I mentioned a little while ago that I’m having a book club with my kids this summer, each one separately. The first book I read with my 9-year-old son (chosen from my list) was The Inquisitor’s Tale, by Adam Gidwitz, and we both thought it was fantastic. This time, it was my son’s turn to choose anything he wanted to read, and he chose Rick Riordan’s The Lightning Thief. (I can’t tell you what his reaction is yet! I just finished it and handed it over!)

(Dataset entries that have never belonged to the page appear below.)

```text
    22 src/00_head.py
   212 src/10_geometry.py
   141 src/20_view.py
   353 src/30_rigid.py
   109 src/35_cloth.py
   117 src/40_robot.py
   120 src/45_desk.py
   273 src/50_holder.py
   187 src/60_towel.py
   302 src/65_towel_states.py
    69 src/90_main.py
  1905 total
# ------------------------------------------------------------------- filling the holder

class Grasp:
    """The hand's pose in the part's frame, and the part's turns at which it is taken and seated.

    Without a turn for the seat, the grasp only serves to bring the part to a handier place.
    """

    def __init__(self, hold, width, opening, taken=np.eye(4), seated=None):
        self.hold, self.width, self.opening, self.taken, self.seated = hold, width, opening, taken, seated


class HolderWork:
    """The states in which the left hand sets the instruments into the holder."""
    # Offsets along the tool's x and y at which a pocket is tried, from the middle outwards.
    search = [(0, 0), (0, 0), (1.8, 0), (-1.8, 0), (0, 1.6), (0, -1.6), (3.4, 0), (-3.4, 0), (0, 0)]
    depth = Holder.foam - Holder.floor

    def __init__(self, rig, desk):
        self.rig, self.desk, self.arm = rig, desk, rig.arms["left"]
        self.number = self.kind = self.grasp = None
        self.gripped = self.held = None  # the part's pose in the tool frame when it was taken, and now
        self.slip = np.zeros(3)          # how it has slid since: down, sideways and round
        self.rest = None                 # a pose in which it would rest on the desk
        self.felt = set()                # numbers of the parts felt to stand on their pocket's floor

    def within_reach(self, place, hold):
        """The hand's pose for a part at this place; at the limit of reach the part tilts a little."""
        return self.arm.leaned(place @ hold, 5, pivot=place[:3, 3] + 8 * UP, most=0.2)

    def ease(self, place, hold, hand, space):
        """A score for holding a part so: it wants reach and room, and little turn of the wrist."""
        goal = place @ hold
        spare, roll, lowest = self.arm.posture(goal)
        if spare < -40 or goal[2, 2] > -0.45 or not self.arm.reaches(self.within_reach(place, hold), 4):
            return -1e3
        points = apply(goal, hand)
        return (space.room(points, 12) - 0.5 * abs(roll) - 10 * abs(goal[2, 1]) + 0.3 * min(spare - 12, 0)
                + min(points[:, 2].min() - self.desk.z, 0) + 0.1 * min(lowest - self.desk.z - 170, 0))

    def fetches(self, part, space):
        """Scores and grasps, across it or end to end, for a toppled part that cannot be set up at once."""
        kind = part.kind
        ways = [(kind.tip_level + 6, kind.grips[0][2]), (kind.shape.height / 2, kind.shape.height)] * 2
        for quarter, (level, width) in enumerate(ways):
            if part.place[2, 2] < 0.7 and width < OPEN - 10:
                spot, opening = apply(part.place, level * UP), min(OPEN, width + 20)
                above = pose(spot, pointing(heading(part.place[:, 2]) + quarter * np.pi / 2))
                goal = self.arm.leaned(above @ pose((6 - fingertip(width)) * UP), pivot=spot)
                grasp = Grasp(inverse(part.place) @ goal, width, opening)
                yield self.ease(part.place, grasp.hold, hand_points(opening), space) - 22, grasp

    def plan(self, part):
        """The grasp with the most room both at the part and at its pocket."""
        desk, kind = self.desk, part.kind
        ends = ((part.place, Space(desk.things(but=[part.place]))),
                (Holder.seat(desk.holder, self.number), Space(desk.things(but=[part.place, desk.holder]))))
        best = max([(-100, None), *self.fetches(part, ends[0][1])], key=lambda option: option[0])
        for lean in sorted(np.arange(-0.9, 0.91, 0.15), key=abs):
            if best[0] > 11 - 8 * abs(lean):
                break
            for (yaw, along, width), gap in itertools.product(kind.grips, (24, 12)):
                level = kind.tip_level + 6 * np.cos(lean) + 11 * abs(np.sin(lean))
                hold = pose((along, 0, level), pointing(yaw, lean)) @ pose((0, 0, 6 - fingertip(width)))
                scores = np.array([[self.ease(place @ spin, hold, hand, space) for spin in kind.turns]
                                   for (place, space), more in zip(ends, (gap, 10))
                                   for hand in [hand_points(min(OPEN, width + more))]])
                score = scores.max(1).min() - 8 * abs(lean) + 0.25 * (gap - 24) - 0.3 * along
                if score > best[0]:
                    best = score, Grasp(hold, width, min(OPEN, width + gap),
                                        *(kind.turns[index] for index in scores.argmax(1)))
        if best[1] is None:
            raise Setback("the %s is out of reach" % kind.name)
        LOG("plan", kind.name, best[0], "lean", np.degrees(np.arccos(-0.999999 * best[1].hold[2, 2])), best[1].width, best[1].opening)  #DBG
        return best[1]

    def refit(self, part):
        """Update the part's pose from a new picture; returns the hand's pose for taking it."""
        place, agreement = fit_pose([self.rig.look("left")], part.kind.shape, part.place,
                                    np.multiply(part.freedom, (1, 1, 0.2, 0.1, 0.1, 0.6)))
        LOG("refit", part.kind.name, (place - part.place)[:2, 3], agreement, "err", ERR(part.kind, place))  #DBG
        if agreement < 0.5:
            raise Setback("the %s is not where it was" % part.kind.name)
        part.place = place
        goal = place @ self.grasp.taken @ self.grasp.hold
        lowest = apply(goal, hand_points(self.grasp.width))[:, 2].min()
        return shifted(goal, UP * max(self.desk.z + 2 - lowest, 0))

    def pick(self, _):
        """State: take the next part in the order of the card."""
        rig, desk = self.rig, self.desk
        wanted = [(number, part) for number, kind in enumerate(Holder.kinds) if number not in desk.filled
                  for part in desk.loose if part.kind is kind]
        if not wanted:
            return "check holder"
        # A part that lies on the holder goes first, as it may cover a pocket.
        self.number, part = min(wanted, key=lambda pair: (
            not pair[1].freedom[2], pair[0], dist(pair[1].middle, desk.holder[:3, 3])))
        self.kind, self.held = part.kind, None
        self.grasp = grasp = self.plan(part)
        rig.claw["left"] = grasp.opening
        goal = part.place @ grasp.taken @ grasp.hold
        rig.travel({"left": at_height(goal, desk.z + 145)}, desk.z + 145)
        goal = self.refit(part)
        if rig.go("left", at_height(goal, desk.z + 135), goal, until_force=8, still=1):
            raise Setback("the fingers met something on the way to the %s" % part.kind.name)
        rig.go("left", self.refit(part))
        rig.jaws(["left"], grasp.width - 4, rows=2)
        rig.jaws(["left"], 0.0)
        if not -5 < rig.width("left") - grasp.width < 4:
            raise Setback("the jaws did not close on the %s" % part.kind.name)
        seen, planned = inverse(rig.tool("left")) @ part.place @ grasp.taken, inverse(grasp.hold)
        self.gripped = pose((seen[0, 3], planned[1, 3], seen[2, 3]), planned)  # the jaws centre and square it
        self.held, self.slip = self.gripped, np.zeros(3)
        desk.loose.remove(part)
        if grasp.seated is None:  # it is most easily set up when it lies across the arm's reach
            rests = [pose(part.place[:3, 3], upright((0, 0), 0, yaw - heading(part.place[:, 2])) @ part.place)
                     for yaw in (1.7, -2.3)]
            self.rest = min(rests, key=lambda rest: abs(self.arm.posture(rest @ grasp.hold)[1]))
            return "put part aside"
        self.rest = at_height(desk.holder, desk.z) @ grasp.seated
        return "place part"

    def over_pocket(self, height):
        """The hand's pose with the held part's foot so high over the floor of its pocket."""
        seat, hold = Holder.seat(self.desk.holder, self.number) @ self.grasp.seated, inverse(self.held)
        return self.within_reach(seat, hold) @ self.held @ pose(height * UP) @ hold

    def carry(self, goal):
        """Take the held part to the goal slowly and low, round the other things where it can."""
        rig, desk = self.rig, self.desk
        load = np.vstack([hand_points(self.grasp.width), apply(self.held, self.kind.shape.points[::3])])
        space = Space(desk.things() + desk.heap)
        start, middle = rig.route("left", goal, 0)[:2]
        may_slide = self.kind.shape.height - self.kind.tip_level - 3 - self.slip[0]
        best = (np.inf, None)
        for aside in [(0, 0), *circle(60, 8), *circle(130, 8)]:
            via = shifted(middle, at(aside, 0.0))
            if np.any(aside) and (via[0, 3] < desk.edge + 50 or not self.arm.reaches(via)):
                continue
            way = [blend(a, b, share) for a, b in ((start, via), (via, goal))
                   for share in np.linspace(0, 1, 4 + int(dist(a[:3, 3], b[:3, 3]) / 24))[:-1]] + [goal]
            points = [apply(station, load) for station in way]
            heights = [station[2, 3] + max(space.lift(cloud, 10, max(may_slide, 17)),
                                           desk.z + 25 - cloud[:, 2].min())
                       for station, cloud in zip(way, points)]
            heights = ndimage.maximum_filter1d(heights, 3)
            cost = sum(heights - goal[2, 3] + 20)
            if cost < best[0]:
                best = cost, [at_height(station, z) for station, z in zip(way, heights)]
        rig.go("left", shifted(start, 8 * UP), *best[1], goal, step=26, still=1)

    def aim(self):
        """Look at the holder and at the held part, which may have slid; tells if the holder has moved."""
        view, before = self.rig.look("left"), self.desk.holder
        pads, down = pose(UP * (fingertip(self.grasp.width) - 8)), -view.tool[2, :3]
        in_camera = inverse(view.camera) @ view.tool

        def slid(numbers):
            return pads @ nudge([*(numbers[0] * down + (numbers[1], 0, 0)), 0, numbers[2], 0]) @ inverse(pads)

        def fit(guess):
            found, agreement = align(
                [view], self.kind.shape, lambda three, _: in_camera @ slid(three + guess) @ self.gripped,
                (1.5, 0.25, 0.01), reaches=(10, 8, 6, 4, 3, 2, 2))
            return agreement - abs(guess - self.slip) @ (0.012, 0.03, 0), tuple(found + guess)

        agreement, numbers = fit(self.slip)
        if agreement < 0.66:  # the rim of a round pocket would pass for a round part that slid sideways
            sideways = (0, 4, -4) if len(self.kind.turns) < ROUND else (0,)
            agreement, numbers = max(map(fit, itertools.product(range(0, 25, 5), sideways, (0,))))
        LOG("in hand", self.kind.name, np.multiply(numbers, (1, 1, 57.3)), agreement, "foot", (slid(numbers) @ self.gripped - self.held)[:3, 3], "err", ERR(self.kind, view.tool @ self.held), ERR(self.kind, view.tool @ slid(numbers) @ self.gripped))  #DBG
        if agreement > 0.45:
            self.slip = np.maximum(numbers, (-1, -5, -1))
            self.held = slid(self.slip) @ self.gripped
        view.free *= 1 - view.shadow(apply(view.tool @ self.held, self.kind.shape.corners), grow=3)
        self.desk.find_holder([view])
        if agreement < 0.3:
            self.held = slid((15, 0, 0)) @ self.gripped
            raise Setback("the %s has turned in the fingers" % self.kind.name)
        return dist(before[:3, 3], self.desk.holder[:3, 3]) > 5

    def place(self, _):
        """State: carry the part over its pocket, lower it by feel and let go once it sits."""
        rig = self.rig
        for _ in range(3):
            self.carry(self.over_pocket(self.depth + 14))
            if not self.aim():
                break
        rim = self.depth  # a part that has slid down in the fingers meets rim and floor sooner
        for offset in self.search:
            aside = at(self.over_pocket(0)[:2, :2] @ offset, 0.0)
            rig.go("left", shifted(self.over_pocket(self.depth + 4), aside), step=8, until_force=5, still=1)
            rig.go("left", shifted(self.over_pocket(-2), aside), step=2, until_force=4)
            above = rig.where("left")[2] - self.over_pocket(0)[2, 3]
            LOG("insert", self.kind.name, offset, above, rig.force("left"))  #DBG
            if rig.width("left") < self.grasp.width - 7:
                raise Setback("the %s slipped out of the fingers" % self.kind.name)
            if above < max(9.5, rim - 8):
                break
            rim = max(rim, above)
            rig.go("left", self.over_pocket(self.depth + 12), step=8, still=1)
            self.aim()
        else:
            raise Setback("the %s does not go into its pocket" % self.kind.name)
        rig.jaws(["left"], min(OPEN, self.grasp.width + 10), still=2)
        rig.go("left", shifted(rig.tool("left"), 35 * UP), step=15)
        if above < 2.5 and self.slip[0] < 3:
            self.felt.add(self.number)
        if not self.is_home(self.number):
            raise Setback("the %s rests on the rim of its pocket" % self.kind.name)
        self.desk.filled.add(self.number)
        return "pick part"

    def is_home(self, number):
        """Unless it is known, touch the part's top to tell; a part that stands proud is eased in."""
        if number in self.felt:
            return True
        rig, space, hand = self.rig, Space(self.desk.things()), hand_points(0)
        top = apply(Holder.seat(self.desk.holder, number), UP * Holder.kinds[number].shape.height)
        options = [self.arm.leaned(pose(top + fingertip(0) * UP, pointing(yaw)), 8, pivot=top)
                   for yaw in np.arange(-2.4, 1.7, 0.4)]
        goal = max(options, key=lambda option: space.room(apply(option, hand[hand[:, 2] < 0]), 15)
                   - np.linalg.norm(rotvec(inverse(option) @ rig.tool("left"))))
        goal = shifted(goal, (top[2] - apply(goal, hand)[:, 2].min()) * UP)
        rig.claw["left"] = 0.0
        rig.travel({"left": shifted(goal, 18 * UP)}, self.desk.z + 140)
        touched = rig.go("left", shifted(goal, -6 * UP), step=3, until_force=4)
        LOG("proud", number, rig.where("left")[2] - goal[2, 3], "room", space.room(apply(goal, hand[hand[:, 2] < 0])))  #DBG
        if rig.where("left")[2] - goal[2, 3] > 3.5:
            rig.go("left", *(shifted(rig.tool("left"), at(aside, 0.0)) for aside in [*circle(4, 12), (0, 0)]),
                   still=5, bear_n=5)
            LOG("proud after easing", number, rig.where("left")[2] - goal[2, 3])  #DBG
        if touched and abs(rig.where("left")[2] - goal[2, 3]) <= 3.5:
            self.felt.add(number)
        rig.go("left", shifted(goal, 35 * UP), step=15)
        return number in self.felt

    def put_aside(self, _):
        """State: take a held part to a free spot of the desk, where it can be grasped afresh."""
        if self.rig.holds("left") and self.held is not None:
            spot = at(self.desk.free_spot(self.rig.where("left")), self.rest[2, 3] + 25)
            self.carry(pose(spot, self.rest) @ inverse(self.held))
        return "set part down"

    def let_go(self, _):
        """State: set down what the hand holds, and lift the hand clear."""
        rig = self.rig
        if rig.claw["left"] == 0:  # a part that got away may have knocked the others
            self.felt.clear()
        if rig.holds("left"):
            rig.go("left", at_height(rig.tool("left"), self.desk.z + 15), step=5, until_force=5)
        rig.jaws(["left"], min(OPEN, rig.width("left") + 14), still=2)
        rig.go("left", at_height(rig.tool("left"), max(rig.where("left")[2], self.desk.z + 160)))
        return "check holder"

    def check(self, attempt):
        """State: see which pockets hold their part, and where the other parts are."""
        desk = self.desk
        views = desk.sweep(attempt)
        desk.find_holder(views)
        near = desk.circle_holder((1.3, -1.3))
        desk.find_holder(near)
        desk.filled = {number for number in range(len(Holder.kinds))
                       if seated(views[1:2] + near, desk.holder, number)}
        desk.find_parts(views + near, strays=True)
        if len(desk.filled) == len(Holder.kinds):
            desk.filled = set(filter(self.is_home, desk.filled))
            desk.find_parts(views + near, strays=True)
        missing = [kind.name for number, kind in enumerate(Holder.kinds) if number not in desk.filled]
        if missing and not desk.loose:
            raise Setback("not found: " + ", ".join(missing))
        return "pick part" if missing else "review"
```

If there’s anyone left out there who hasn’t read this series, the premise is that Greek/Roman gods still exist and live in America, having followed “Western civilization” wherever the main center of it might have gone. (*cough* Neil Gaiman *cough*) The gods are basically who they always were, having arguments and rivalries and curses and (this is the important part) affairs with mortals, which means you also have demigods. This brings us to our narrator, Percy (Perseus) Jackson. Percy knows nothing about his special nature. He just thinks he’s a troubled kid with some eerie experiences who can’t stay in a boarding school longer than a year. Cue more eerie experiences, including a math teacher who turns out to be one of the Kindly Ones, and he’s learning a lot about the gods, his own true nature, and his quest to find Zeus’s missing lightning bolt.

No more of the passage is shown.